Well I don't know how its done in your country... but when someone asks you if you wanna top (or do anything for that matter) 'anything you want' is usually not a happy response... After all the person wants to know what it is YOU want.

And no, if he wants you to top him there is no reason why he must take the initiative.

"Anything you want." This sounds like you are just willing to give up whatever it is you want to appease or please him. Without a definite 'yes/no' to go on he is going to err on the side of caution and assume that you really ain't wanting to top him, but are willing to do it if he insists.

If you want to be top once in a while you need to tell him point blank 'Hey, I want to top you once in a while - half the time, a majority of the time - always... whatever it is you really want.

Quote:I know he was bottom most of the time with his ex so if he want me to top him he should start the move right?

Actually this is the last thing to expect to happen. Most (not all) bottoms are passive people, submissive. This is not just a roll in bed, this is a character/personality thing that often seeps out in every aspect of day to day life.

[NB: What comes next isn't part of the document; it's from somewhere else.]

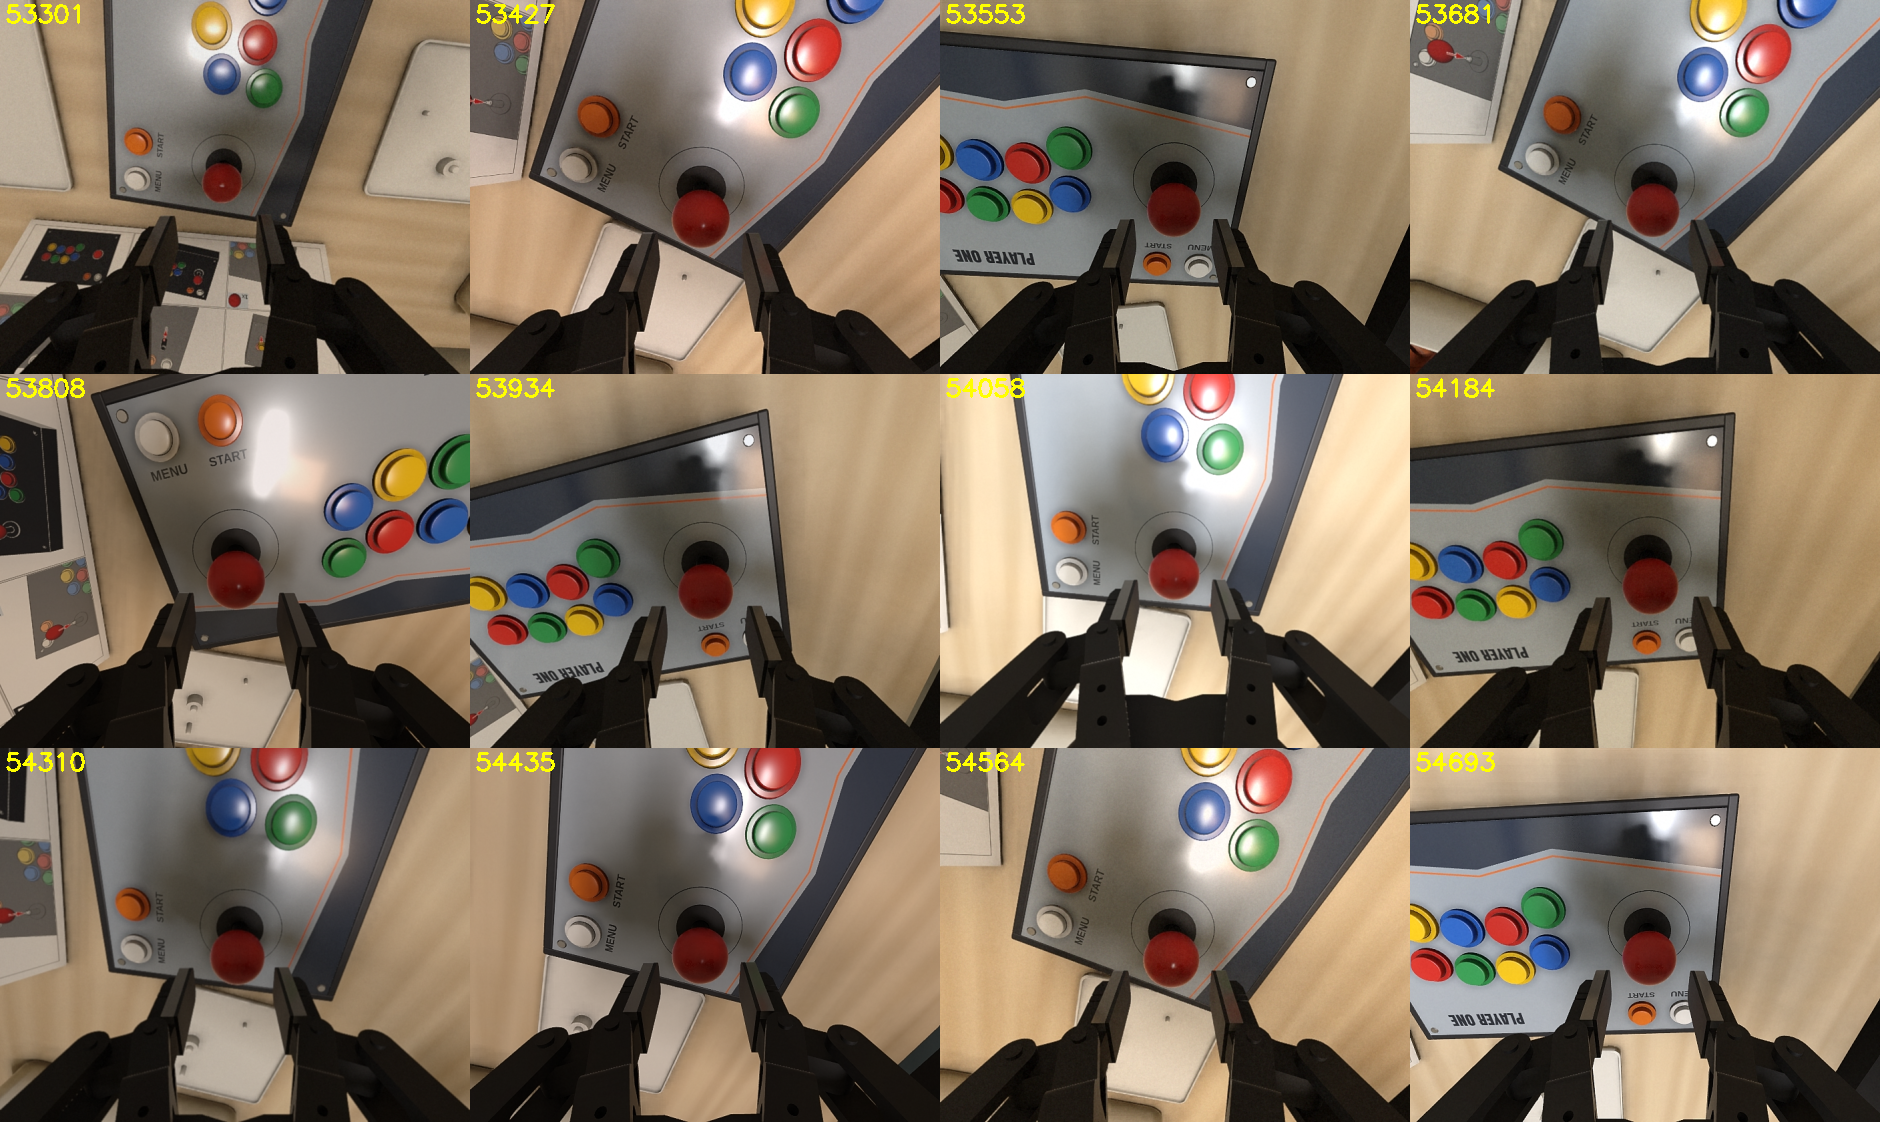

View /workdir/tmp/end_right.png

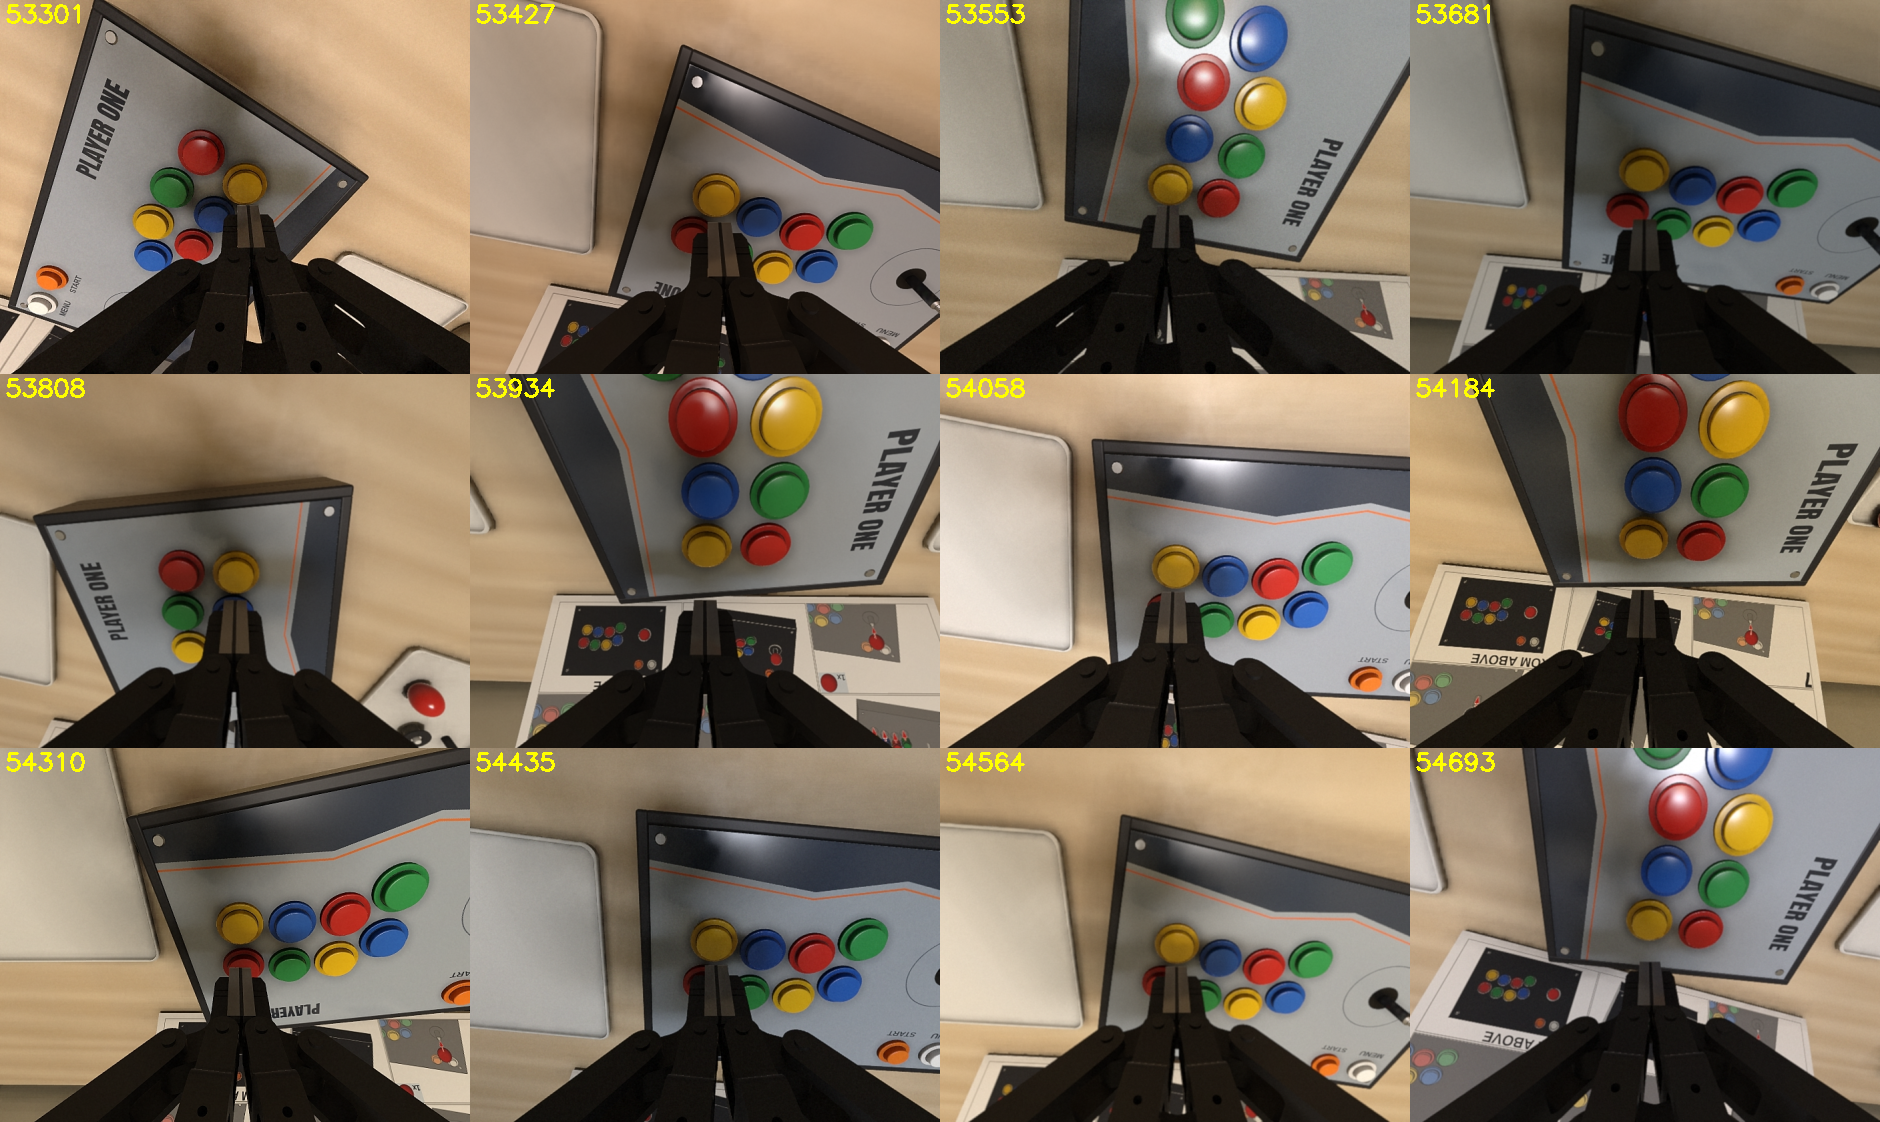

Since he is topping you there is definitely a sexual attraction, especially if he has done the bottom thing mostly in past relationships - this means he really wants to please you and since you are throwing out 'whatever you want' as a reply, he doesn't know what it is you really want and assumes that what you two got going on (him topping, you bottoming) is what you really want.

I hail from the BDSM scene - BDSM is one of those things that need clear, concise communication of likes and dislikes, limits and what it is one really wants from what sex they have with their partner. There is a lot - a whole hella lot, of discussion in healthy BDSM relationships.

One of the things BDSM folk have are 'checklists' - http://www.cepemo.com/checklist.html is an example of one. Both parties or all parties concerned get handed a blank form and they fill it out as honestly as they can. This takes the doubt and uncertainty out of the whole 'did I mention I don't do foot worship?'...

In your case, I think you two need to write down your own checklist... unless you two are into BDSM then by all means use any of the checklists that can be found via Google: https://www.google.com/#q=gay+BDSM+checklist

This is not a 'whatever you want' sort of thing... this is a 'This is what I like, and this is what I am willing to do to meet your needs.

Couples counselors also suggest that if a person has a favorite bit of porn that the couple should watch it together. Mind - without judgement. This way your partner gets to see what it is that tickles your fancy without having to actually talk about it. On top of that couples counselors also like to suggest porn watching in general for couples to give them new ideas to spice up their love life.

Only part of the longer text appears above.